The boy, who may not have been a boy at all but a small, weak shifter adult, eyed him seriously. “This would be our secret, of course. The faction leaders would not approve.”
Cruen stared long and hard at the male. He understood the shifters’ desire to be more than what they were, but he wasn’t sure he approved. They were the equivalent of an Impure in his mind, and he would not hand over pure blood or anything to make them stronger and more powerful. And yet these creatures had the magic flesh—
“We’ve heard about a hybrid who’s here in the Rain Forest,” said an older female to the boy’s left. “A water shifter like us—”
“Helo,” Cruen supplied readily.
“Is that his name?”
“He isn’t exactly like you.” No. He wasn’t. Cruen hesitated. Perhaps . . . yes, perhaps that would satisfy. Giving up Pureblood vampire DNA went against everything he stood for. But mutore . . . “I could get you the water beast’s DNA. In fact, I might be able to bring him to you.”
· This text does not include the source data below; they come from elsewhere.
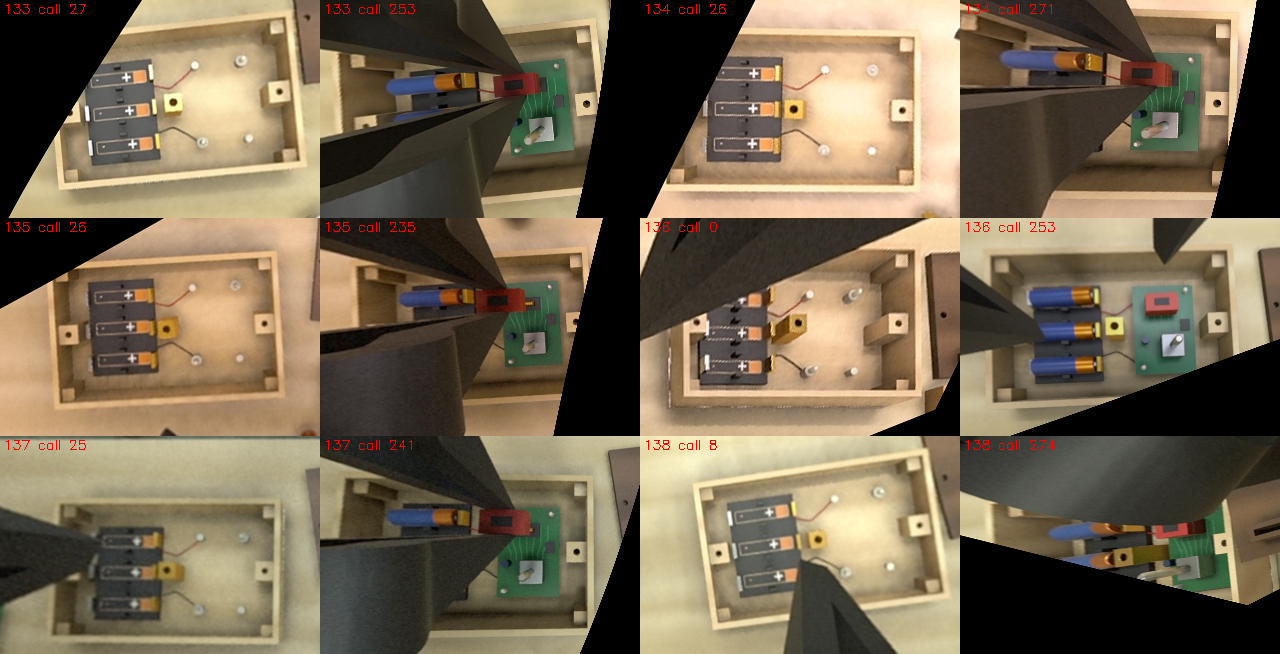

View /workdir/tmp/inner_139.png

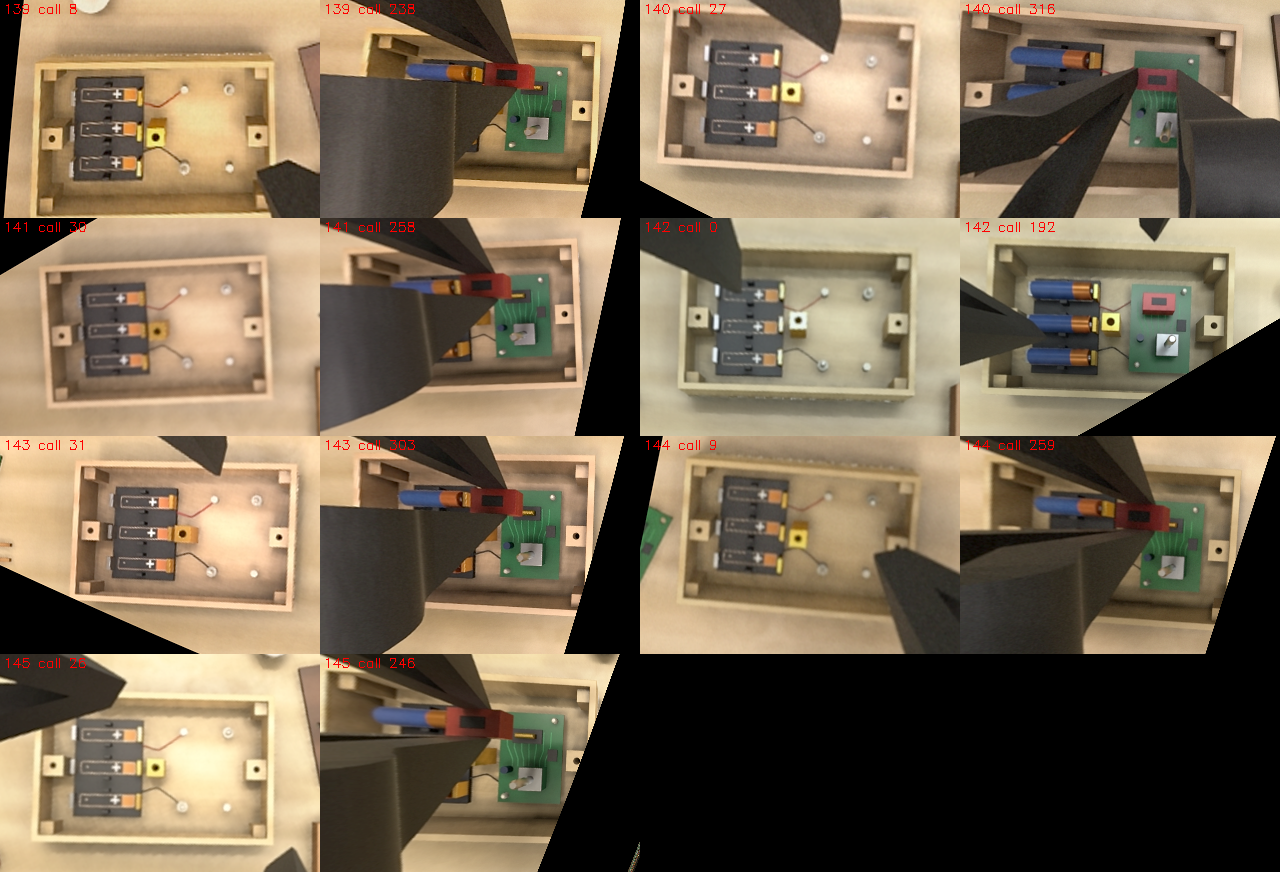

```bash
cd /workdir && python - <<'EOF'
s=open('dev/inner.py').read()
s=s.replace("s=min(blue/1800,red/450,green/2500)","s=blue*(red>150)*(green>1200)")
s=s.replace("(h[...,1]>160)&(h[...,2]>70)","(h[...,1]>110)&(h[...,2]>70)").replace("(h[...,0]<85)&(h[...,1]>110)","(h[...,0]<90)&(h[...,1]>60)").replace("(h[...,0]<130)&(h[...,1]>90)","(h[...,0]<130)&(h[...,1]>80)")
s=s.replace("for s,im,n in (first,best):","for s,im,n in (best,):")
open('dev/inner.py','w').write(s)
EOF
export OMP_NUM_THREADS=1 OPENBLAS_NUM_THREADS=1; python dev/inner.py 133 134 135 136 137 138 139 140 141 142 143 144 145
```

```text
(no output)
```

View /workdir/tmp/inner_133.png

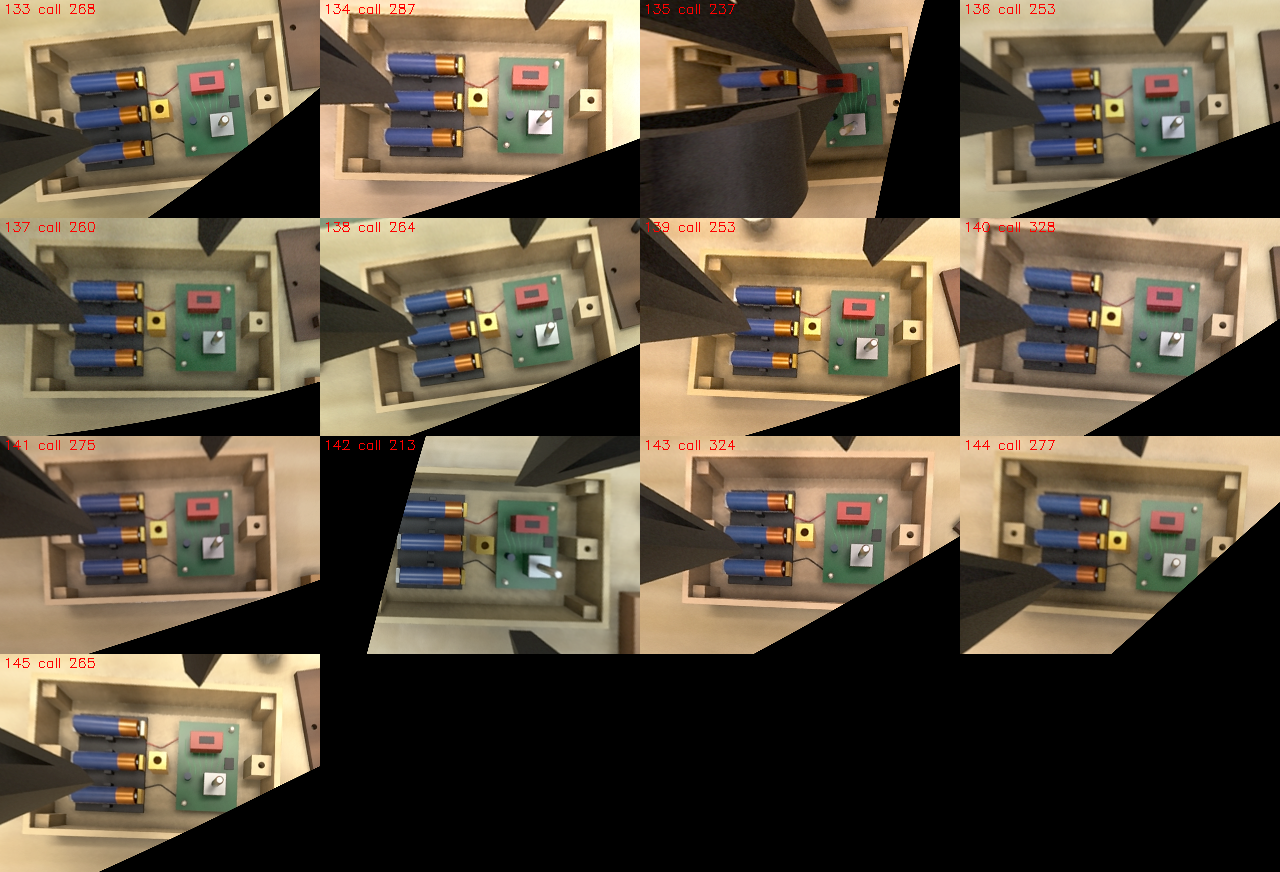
As all the other water shifters started talking at once, the young male’s eyes widened. “Yes, that would do well. He is part vampire. But would he come? Would he keep what we’re trying to do a secret?”
“I’m not sure.” Cruen waited for their faces to fall from disappointment and then added, “But with the right amount of flesh paid to me, I can make sure that after you’re done with him, he doesn’t have the ability to reveal anything to anyone ever again.”
The desire to feel nothing had been viciously stolen by the overpowering desire to feel everything.
With her.
His hands spread wide on the glass, Syn stood at the doors leading to the terrace and stared out at the New York City skyline. It was ungodly late and snow was falling on the terrace floor in heavy flakes. What had he done? Stealing her away from the Rain Forest and her family? Thinking he could take care of her and the balas? Didn’t he get it that existing was the only thing available to him? He hadn’t been saved from the sun, from following Juliet, to have another chance at life and happiness.
He swiped at the condensation building on the glass. All he deserved was the chance to make things right, pay his toll for failing Juliet. And that toll was the complete and total destruction of Cruen.